Could that have made her unsympathetic I wonder?

Assuming you are not the manager himself, maybe it's nothing to do with one member of staff who is unable to find childcare at short notice that he is suffering from stress. If indeed that is actually the case.

WhisperingLoudly · 20/12/2016 09:16

amber WTactualFuck?!

That is a gratuitously unpleasant comment. Does it make you feel all warm and gooey? Or just big and clever?!! Pathetic. Not least because if you're going to call the OP and her DC cunts don't hide behind your asterisks Hmm

On the OPs posts it is very clear that her manager has behaved unprofessionally in i) failing to recruit/have a contingency plan in place for the woman who has left on early maternity leave; ii) pushing his failing onto the OP; iii) overstepping the mark in his conversation with the OP.

If that's the way he operates generally then his stress seems entirely of his own making.

OP enjoy your Christmas.

Oakmaiden · 20/12/2016 09:29

Ah yes, but you see Amber, effectively IS the other sister in a similar scenario, so she has to find some way to make OP be in the wrong.

(Didn't deliberately go looking for threads Amber had posted - just happened to click off this one and onto Amber's.)

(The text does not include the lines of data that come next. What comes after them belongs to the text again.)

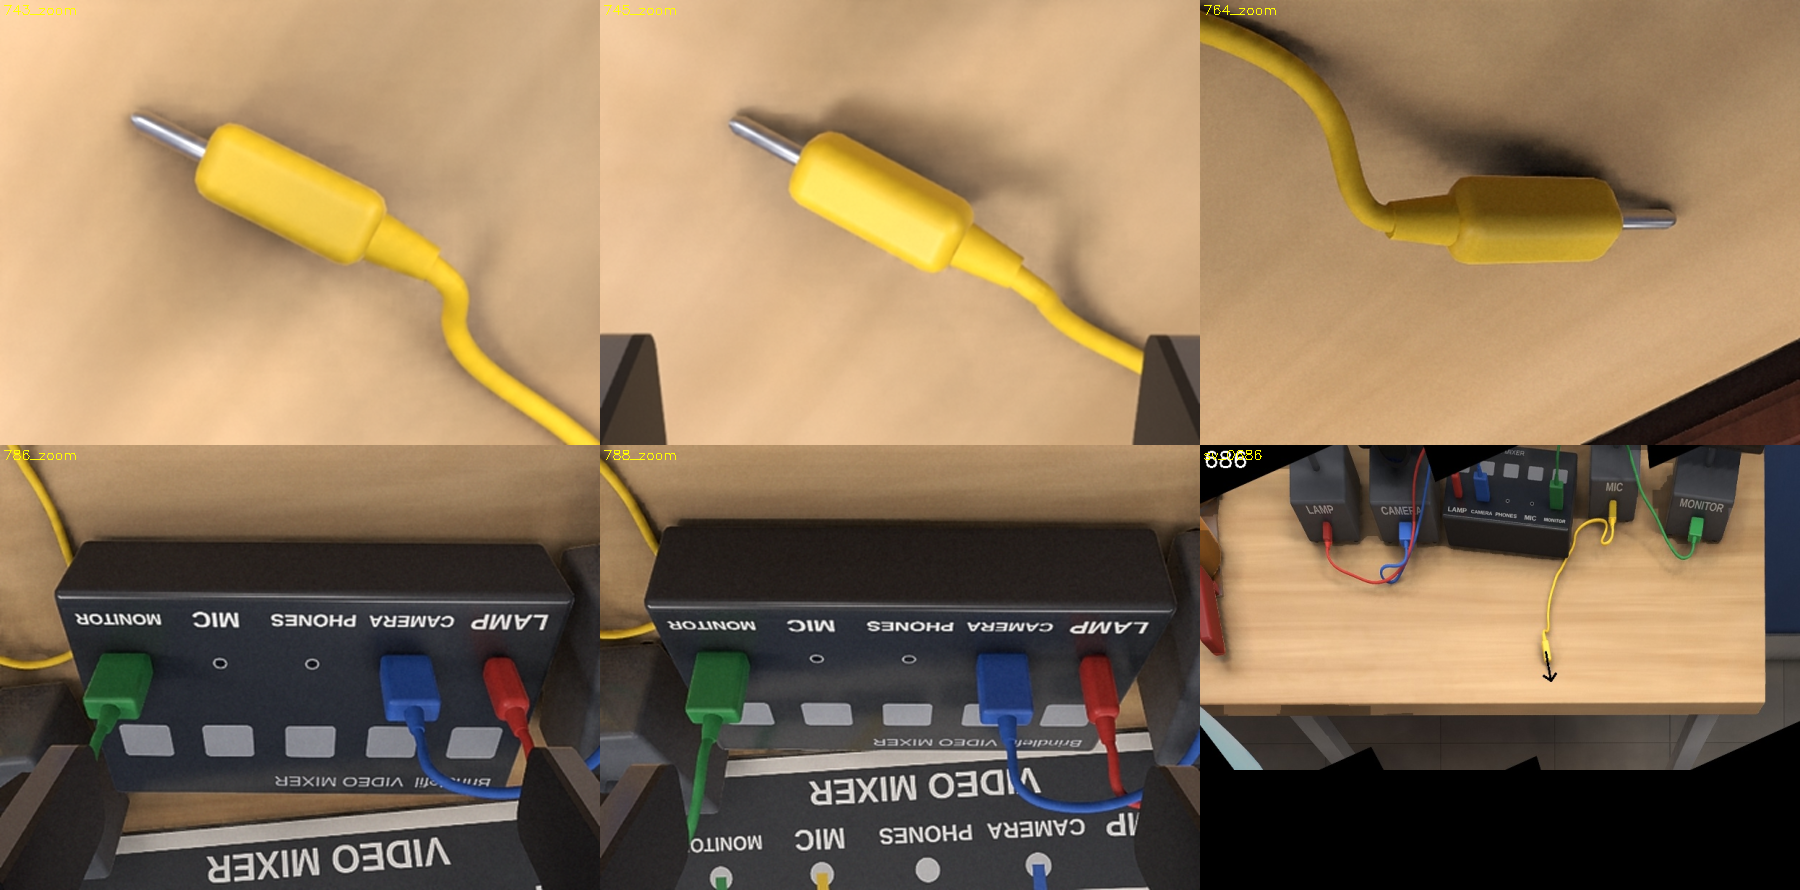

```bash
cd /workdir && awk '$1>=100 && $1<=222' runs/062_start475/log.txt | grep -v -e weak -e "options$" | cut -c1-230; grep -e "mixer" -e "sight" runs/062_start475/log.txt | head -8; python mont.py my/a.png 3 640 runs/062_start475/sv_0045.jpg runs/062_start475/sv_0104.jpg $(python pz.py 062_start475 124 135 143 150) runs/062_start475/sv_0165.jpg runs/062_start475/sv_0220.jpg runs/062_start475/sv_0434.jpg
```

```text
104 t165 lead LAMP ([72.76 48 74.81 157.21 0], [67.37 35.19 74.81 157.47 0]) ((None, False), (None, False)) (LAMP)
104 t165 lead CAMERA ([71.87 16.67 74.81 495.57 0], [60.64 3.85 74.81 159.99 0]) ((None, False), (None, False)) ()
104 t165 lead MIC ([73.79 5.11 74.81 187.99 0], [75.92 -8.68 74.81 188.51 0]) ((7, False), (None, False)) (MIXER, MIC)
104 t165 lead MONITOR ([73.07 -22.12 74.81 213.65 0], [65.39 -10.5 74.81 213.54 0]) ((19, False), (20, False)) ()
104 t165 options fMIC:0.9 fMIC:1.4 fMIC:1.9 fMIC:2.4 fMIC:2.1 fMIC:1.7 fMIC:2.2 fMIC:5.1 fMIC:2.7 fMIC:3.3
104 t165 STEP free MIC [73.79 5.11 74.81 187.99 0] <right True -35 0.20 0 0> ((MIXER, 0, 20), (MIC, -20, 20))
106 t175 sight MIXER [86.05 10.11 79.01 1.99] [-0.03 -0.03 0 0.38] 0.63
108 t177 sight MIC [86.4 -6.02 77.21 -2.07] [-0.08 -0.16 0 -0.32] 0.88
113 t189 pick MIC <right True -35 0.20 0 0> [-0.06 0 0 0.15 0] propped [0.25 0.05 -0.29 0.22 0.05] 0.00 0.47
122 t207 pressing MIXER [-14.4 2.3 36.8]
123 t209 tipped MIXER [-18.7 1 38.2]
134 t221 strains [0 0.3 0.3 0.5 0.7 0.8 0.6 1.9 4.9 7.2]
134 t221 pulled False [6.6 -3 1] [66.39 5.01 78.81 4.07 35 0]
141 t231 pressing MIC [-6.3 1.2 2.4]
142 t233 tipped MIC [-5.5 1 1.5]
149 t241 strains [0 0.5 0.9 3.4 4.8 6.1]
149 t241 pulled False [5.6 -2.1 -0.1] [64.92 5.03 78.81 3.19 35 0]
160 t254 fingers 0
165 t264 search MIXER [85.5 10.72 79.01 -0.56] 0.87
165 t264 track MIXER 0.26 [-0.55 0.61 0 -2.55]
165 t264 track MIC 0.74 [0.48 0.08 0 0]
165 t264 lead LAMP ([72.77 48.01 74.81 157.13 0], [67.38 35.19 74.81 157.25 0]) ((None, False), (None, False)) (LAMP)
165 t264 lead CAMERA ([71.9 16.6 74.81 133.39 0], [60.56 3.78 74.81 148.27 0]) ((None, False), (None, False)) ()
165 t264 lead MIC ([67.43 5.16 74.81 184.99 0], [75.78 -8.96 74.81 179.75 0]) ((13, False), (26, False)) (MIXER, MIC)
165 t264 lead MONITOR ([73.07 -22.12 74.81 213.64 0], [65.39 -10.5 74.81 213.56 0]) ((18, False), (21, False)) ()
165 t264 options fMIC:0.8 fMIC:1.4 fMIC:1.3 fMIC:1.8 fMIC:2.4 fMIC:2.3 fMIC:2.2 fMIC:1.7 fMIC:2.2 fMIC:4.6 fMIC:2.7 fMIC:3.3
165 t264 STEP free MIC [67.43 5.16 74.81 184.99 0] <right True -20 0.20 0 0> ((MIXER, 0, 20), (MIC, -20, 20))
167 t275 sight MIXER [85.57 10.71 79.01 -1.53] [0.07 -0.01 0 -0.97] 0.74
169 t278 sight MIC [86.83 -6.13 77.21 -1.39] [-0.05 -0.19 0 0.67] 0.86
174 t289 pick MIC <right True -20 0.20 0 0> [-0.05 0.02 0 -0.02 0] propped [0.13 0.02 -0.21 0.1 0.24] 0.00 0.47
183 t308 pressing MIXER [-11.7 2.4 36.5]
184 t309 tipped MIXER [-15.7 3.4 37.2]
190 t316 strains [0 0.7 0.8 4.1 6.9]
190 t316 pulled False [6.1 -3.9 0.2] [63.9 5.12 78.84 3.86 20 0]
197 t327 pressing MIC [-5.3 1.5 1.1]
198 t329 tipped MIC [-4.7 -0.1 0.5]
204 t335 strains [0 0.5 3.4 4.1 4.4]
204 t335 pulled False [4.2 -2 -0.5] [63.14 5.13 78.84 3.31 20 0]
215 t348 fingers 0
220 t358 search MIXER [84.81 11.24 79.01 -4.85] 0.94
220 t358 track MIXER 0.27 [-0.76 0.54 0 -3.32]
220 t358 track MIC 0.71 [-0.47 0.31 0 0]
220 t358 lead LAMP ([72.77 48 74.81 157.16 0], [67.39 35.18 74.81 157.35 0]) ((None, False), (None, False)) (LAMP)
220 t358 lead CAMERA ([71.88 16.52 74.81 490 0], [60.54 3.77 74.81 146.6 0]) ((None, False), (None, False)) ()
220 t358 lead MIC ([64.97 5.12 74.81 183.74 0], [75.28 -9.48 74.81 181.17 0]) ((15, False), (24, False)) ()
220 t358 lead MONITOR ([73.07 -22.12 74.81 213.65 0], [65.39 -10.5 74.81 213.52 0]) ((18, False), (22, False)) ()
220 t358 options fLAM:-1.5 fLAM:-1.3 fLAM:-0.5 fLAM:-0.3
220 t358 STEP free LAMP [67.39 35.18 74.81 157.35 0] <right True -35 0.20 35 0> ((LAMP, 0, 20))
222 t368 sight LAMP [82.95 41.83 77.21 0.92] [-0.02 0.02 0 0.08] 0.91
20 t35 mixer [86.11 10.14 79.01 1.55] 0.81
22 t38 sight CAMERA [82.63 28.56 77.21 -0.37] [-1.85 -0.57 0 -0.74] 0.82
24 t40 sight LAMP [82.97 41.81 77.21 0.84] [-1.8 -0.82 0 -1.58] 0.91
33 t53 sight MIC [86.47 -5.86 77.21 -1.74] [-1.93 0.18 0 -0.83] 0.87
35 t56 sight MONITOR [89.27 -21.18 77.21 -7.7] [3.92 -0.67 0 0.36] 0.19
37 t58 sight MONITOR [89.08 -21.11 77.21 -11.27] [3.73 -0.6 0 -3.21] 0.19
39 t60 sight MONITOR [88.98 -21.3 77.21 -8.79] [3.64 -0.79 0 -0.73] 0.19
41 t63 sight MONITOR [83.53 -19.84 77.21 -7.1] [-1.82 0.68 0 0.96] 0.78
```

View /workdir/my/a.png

AmberStClare · 20/12/2016 09:38

I manage a team of people and if someone made a crack like the OPs about a colleague off with stress I would be calling them in for a discussion about workplace bullying. And yes i know the OP's manager has been guilty of this too.

CauliflowerSqueeze · 20/12/2016 09:39

But you're not managing anyone on this thread. So no need.

Aderyn2016 · 20/12/2016 09:42

I think perhaps that dealing with people isn't your strong point Amber, since you consider it acceptable to refer to children as cunts.

YelloDraw · 20/12/2016 09:53

To be fair the manager does sound like things have got on top of him, not being able to sort out cover. The unprofessional outburst to the OP. Hopefully he can come back to work in the NY in a better frame of mind.

redexpat · 28/12/2016 15:46

so what happened?

JellyFishFingers · 28/12/2016 15:51

It is shit. I would actually relish the time spent with my nieces/nephews.
But...but...but....I wonder if I would have behaved like this before I had kids. I was far more self-obsessed and selfish without meaning to be or doing it with malice.
Sorry she gas let you down. Were it spelt out to me however I totally wouldn't have gone off to a man's house

JellyFishFingers · 28/12/2016 15:52

Thread has obviously moved on. Sorry

SooSmith · 28/12/2016 15:52

I had Christmas with my kids. I understand that my department was closed due to lack of cover at my level.

OP posts:
Petal02 · 28/12/2016 16:20

And are you ok, OP?

SooSmith · 28/12/2016 16:25

I'm great thanks - no idea how my sister is.